EDUCATIONAL TECHNOLOGY (ENGLISH, THESIS)
Master TR-NQF-HE: Level 7 QF-EHEA: Second Cycle EQF-LLL: Level 7

Course Introduction and Application Information

Course Code Course Name Semester Theoretical Practical Credit ECTS
CMP5103 Artificial Intelligence Spring 3 0 3 8
This catalog is for information purposes. Course status is determined by the relevant department at the beginning of semester.

Basic information

Language of instruction: English
Type of course: Departmental Elective
Course Level:
Mode of Delivery: Face to face
Course Coordinator : Dr. Öğr. Üyesi TEVFİK AYTEKİN
Course Lecturer(s): Prof. Dr.

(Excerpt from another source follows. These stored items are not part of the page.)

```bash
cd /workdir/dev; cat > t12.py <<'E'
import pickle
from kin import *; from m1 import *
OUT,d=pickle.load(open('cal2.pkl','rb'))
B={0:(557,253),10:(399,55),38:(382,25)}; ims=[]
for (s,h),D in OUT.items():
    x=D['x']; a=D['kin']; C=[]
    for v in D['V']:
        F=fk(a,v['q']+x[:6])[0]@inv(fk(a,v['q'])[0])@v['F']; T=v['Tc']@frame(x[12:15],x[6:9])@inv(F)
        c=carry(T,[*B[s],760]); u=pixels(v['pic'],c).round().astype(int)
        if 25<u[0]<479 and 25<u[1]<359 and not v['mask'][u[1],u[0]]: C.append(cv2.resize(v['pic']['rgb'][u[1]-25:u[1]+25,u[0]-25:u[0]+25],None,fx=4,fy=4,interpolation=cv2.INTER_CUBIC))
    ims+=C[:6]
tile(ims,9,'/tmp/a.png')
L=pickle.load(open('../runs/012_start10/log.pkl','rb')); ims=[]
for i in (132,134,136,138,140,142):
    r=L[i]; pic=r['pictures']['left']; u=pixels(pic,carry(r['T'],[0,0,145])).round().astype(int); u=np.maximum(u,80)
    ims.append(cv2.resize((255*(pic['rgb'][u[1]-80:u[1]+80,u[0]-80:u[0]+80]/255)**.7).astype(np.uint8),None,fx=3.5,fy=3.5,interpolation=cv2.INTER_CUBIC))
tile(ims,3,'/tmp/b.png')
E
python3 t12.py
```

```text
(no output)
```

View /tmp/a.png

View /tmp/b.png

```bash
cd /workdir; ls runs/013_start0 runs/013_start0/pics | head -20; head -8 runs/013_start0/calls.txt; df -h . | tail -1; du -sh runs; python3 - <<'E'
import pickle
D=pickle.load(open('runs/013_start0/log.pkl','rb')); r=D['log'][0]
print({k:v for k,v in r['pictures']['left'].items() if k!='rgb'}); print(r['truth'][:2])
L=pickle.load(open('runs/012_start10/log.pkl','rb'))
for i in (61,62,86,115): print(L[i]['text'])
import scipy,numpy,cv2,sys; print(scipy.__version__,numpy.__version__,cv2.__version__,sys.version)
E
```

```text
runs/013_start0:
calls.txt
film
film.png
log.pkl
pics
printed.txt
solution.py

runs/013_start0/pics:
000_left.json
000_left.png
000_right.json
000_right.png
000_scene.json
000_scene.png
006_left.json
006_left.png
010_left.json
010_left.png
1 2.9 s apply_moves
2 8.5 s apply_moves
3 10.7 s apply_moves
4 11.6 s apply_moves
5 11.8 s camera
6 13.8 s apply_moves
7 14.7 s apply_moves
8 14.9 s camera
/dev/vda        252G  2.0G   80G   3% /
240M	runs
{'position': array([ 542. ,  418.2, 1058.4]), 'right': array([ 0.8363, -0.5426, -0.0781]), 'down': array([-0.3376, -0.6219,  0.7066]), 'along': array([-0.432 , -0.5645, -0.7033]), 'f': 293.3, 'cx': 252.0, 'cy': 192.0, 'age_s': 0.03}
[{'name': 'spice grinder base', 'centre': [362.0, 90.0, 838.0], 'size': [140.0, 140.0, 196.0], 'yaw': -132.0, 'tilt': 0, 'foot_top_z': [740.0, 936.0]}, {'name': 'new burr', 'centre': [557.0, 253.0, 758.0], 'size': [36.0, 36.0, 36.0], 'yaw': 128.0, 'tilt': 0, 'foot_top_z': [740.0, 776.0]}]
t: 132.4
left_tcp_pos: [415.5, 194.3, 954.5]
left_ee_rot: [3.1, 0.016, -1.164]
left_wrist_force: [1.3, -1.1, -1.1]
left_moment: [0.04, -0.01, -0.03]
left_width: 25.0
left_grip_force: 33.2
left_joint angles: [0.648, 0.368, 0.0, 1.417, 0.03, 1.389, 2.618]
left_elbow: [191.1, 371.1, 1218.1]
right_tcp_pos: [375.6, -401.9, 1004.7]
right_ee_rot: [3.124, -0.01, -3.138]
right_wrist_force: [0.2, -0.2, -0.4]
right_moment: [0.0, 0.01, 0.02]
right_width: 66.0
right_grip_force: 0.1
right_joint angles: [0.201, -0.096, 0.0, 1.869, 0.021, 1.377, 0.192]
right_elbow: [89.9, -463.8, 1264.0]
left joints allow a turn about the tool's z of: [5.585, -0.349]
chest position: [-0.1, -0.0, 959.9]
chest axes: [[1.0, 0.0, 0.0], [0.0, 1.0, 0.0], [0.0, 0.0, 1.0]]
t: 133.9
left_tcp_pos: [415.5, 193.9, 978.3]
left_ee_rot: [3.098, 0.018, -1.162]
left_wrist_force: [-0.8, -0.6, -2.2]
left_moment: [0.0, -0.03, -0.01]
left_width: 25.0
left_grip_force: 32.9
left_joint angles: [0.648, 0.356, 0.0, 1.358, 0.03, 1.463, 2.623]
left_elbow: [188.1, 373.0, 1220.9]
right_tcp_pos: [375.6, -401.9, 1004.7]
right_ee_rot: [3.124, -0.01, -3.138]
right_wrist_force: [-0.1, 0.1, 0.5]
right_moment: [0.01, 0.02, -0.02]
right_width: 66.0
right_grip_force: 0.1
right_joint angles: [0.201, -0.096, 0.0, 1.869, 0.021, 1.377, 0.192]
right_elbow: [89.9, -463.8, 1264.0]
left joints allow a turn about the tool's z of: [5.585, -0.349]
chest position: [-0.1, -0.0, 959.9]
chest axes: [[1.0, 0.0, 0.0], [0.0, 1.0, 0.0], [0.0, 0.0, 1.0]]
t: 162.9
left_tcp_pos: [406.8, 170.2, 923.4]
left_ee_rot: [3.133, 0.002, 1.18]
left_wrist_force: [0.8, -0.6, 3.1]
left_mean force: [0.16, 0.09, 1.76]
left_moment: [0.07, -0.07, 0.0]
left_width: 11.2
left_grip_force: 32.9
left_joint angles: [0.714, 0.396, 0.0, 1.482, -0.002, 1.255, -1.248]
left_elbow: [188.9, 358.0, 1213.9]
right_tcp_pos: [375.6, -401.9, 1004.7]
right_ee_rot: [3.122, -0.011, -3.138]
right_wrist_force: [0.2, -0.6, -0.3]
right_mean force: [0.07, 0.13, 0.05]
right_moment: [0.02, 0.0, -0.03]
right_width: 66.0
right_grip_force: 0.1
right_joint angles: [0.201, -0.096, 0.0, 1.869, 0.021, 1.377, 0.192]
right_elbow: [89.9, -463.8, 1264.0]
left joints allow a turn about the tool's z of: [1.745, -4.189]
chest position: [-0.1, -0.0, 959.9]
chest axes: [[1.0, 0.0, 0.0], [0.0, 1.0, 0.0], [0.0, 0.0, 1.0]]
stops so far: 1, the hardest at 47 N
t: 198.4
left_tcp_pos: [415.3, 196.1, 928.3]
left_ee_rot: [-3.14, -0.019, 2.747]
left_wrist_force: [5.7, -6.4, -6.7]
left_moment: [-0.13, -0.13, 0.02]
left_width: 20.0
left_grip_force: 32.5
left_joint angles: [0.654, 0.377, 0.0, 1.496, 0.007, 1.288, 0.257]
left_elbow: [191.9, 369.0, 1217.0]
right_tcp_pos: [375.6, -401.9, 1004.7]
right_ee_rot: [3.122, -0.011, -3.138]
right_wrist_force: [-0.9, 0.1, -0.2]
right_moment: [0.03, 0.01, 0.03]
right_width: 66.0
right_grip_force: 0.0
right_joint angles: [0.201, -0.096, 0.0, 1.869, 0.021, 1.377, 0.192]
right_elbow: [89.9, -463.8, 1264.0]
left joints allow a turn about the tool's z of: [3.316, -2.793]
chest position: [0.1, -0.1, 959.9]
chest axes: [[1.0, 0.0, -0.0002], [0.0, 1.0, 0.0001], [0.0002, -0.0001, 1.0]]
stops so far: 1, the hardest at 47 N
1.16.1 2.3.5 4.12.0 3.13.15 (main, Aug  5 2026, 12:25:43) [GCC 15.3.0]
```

NAFİZ ARICA
Recommended Optional Program Components: None
Course Objectives: The objective of this course is to give the student the ability to apply artificial intelligence techniques, including search heuristics, knowledge representation, planning, reasoning and learning to various problems.

Learning Outcomes

The students who have succeeded in this course;
I. Be able to solve problems by applying a suitable search method.
II. Be able to implement minimax search and alpha-beta pruning in game playing.
III. Be able to use logical formalisms in modeling.
IV. Be able to apply supervised learning techniques to a given problem.
V. Be able to apply unsupervised learning techniques to a given problem.
VI. Be able to use the basic techniques in natural language processing.

Course Content

introduction; uninformed search strategies; informed (heuristic) search strategies; adversarial search; propositional logic; predicate logic; supervised learning techniques; unsupervised learning techniques; natural language processing.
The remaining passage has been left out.